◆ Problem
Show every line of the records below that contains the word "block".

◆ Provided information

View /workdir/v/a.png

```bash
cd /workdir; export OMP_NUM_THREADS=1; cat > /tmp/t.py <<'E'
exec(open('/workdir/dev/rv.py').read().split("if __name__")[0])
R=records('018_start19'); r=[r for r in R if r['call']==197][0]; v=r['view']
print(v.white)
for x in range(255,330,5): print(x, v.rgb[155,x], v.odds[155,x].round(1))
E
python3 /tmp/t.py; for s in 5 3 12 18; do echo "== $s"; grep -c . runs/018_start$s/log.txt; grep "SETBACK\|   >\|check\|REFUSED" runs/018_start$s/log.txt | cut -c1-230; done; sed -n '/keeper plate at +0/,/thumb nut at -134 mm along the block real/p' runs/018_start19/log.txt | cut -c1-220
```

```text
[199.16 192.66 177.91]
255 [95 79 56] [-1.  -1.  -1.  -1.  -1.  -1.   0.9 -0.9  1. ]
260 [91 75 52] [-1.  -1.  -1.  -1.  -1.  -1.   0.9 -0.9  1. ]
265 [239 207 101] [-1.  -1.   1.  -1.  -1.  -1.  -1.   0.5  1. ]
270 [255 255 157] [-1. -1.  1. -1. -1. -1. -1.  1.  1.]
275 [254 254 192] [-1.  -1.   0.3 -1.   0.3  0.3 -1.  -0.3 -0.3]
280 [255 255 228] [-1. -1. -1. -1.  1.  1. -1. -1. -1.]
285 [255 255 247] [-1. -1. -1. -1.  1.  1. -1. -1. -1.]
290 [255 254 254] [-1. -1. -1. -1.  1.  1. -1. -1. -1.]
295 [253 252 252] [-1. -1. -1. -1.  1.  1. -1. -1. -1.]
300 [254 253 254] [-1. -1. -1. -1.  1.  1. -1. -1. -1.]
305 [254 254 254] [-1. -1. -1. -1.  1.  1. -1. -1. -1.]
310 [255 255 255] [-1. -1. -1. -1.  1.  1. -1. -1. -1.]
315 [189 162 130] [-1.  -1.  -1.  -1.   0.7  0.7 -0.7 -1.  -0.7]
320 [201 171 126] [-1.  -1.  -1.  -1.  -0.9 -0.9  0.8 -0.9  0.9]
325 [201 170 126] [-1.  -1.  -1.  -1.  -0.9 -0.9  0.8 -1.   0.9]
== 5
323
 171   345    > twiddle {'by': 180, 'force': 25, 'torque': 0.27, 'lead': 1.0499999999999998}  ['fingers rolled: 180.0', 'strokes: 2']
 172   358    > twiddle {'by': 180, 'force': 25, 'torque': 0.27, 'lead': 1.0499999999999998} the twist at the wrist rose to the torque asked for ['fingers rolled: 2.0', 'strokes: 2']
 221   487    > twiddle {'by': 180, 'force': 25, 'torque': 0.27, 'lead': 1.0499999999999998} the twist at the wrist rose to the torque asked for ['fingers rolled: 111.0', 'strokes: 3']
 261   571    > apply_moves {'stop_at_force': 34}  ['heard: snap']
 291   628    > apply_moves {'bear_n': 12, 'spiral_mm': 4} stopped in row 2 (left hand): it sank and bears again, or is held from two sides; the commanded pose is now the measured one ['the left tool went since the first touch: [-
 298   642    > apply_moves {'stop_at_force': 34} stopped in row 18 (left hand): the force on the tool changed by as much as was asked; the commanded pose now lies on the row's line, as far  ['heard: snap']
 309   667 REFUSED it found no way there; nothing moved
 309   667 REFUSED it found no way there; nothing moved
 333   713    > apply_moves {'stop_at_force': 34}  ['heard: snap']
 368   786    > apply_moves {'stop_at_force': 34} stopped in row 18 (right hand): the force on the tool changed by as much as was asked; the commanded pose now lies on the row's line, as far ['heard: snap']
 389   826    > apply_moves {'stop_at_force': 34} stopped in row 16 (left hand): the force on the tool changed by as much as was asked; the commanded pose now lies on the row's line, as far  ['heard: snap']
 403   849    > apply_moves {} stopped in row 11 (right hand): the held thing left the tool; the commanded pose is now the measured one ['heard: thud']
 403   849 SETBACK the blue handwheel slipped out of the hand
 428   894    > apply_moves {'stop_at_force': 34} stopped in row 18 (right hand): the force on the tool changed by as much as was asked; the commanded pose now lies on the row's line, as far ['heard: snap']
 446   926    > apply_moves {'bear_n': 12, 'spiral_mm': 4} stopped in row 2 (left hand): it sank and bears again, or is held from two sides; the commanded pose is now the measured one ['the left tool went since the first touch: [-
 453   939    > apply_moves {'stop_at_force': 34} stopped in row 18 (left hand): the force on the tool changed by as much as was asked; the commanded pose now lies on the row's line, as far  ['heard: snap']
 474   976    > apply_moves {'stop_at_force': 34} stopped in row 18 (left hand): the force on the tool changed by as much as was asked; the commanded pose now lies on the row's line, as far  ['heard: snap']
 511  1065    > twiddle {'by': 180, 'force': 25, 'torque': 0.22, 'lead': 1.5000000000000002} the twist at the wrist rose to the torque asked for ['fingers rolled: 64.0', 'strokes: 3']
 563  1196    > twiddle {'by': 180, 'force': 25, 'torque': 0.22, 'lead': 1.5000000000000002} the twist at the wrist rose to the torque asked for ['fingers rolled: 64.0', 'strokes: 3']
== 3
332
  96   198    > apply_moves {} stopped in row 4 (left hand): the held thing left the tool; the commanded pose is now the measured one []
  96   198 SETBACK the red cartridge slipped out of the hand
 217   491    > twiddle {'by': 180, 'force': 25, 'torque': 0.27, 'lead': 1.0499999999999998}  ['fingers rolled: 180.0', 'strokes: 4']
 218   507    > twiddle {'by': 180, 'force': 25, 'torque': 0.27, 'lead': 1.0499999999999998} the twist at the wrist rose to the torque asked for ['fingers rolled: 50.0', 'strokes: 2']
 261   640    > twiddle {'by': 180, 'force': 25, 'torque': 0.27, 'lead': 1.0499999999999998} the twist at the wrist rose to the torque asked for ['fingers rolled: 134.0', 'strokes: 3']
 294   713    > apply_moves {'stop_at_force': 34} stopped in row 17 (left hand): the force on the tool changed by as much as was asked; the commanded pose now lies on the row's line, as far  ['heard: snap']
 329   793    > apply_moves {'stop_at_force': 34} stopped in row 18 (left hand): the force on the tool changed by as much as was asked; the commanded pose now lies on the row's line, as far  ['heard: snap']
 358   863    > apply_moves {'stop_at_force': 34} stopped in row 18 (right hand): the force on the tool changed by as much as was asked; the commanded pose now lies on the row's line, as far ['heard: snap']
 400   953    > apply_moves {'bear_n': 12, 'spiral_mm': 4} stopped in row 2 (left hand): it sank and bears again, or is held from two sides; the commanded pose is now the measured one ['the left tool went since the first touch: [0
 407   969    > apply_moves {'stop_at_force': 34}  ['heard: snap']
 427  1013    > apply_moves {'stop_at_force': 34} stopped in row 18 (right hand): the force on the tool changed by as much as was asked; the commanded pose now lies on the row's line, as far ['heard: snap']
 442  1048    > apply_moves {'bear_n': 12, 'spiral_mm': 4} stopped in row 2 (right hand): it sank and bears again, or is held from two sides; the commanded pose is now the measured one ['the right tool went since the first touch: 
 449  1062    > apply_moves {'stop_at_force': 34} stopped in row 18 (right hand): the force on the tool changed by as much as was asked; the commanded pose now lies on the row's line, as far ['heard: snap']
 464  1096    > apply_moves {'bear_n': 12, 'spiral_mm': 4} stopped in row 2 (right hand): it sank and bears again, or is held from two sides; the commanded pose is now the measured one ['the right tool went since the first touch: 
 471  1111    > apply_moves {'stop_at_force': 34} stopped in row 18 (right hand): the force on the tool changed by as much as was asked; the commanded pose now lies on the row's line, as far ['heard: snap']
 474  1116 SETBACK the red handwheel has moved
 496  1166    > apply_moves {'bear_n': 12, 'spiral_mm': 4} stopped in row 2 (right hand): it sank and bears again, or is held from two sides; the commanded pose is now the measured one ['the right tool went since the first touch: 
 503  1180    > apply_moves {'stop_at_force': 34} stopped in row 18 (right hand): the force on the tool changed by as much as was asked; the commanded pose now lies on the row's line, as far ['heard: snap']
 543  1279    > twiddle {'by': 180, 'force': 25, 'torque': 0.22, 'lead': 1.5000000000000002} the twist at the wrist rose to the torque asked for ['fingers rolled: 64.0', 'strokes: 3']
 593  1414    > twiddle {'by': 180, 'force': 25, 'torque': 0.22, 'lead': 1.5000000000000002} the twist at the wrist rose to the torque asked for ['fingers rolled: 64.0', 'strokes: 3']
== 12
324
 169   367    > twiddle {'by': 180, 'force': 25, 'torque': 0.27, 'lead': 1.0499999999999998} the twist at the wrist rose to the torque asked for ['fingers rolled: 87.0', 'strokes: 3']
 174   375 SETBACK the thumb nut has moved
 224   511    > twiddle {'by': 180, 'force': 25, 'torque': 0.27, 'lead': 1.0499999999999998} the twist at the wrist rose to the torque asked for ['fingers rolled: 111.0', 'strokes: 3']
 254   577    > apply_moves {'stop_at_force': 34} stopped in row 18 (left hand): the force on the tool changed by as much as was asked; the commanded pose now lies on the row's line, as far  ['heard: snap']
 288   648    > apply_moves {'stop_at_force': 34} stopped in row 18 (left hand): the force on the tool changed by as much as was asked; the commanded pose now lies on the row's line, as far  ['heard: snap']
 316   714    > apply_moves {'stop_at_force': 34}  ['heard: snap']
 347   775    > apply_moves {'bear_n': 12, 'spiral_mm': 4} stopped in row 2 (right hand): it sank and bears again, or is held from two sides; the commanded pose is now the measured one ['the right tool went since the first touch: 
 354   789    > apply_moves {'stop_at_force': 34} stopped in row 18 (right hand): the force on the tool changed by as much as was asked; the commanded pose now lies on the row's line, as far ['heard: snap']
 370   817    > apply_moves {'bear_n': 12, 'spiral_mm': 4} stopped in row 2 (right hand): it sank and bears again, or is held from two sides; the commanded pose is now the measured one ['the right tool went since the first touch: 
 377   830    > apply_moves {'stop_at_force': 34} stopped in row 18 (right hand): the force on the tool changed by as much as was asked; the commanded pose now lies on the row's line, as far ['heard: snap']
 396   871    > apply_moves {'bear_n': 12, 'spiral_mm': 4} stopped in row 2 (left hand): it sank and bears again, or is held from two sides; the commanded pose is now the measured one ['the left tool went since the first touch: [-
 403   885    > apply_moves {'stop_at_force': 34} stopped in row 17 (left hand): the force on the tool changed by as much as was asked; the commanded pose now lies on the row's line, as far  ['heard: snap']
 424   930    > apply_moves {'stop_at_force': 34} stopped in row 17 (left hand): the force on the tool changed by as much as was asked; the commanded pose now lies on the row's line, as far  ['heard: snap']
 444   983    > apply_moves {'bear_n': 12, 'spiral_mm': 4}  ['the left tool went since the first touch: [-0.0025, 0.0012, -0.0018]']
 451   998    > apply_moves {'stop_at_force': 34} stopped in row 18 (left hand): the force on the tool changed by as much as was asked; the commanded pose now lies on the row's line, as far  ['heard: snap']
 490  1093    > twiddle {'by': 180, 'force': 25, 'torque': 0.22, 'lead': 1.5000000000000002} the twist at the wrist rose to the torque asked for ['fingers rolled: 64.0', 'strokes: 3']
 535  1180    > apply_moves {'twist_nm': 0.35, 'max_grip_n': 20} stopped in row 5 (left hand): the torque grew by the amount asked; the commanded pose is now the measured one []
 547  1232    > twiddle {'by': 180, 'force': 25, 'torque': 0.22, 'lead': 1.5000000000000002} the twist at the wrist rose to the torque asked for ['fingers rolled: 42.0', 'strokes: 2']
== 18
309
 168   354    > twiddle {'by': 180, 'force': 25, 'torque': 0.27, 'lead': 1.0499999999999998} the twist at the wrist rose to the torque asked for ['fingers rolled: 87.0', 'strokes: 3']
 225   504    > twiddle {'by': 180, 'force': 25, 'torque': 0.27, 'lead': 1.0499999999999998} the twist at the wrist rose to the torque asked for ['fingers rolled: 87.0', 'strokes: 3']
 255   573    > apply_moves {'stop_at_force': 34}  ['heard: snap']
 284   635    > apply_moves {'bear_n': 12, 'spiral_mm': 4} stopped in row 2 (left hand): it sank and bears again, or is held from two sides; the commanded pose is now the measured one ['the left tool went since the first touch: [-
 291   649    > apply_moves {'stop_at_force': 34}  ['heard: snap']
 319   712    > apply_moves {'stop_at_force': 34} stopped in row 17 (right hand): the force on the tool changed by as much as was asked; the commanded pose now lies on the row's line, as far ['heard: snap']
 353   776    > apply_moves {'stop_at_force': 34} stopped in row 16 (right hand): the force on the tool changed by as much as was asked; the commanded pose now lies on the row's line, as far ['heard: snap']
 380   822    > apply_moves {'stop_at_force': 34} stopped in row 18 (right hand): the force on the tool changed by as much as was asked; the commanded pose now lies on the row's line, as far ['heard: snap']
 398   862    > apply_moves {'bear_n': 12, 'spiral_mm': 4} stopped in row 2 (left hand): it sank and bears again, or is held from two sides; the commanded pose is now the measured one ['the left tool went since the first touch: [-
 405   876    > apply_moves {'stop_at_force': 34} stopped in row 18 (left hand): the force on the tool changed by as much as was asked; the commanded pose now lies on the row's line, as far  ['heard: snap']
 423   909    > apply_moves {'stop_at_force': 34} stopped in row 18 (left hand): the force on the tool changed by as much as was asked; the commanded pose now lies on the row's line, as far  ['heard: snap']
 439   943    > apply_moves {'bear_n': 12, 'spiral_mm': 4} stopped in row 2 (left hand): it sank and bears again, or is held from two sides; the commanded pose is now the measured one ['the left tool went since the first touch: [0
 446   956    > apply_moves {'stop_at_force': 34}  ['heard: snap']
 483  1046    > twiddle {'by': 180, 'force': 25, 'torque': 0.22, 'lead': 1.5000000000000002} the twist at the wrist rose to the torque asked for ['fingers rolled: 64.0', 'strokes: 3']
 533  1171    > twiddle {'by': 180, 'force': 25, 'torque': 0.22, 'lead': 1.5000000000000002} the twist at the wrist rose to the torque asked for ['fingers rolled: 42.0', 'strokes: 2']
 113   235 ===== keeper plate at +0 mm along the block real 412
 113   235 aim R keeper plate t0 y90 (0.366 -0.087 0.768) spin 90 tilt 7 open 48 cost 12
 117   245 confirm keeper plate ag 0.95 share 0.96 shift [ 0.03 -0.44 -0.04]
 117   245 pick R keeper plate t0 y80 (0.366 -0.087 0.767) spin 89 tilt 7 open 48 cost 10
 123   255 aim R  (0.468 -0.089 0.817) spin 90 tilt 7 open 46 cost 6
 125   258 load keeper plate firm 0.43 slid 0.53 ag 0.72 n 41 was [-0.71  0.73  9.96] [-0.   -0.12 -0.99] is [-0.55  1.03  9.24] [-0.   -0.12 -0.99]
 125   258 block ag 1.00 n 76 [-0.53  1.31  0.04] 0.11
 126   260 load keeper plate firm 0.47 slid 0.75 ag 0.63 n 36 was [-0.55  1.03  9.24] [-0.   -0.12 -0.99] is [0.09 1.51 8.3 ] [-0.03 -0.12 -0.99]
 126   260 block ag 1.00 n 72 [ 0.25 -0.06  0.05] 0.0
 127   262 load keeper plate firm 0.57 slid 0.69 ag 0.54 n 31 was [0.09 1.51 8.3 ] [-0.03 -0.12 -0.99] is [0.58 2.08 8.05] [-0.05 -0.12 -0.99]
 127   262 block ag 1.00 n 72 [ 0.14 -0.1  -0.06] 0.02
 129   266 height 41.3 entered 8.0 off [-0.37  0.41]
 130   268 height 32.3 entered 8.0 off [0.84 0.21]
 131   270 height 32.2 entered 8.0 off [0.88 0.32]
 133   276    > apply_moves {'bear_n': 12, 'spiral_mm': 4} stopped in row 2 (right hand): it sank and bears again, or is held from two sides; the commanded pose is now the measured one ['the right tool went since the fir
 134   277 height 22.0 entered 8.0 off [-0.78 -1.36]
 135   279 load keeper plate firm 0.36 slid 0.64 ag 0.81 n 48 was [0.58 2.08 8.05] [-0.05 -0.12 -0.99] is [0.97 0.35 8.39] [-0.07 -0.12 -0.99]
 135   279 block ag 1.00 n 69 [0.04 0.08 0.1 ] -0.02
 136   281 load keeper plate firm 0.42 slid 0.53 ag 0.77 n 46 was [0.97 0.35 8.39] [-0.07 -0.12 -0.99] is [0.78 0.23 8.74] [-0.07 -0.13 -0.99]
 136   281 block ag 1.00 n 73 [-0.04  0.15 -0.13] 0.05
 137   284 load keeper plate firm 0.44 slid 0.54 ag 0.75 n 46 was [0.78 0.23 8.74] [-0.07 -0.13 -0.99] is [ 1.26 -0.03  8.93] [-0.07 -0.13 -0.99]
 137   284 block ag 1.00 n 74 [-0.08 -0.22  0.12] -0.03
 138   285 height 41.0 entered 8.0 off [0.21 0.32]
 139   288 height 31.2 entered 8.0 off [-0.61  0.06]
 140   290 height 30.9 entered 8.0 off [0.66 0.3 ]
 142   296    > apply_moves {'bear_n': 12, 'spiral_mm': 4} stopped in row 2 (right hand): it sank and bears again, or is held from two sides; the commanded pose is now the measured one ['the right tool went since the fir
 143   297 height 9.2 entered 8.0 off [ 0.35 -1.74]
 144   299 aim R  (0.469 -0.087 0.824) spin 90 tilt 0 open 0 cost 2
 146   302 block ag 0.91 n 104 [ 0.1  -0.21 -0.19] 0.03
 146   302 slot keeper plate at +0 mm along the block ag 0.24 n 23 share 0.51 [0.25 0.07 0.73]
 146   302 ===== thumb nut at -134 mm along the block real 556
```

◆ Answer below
python3 /tmp/t.py; for s in 5 3 12 18; do echo "== $s"; grep -c . runs/018_start$s/log.txt; grep "SETBACK\|   >\|check\|REFUSED" runs/018_start$s/log.txt | cut -c1-230; done; sed -n '/keeper plate at +0/,/thumb nut at -134 mm along the block real/p' runs/018_start19/log.txt | cut -c1-220
 113   235 ===== keeper plate at +0 mm along the block real 412
 125   258 block ag 1.00 n 76 [-0.53  1.31  0.04] 0.11
 126   260 block ag 1.00 n 72 [ 0.25 -0.06  0.05] 0.0
 127   262 block ag 1.00 n 72 [ 0.14 -0.1  -0.06] 0.02
 135   279 block ag 1.00 n 69 [0.04 0.08 0.1 ] -0.02
 136   281 block ag 1.00 n 73 [-0.04  0.15 -0.13] 0.05
 137   284 block ag 1.00 n 74 [-0.08 -0.22  0.12] -0.03
 146   302 block ag 0.91 n 104 [ 0.1  -0.21 -0.19] 0.03
 146   302 slot keeper plate at +0 mm along the block ag 0.24 n 23 share 0.51 [0.25 0.07 0.73]
 146   302 ===== thumb nut at -134 mm along the block real 556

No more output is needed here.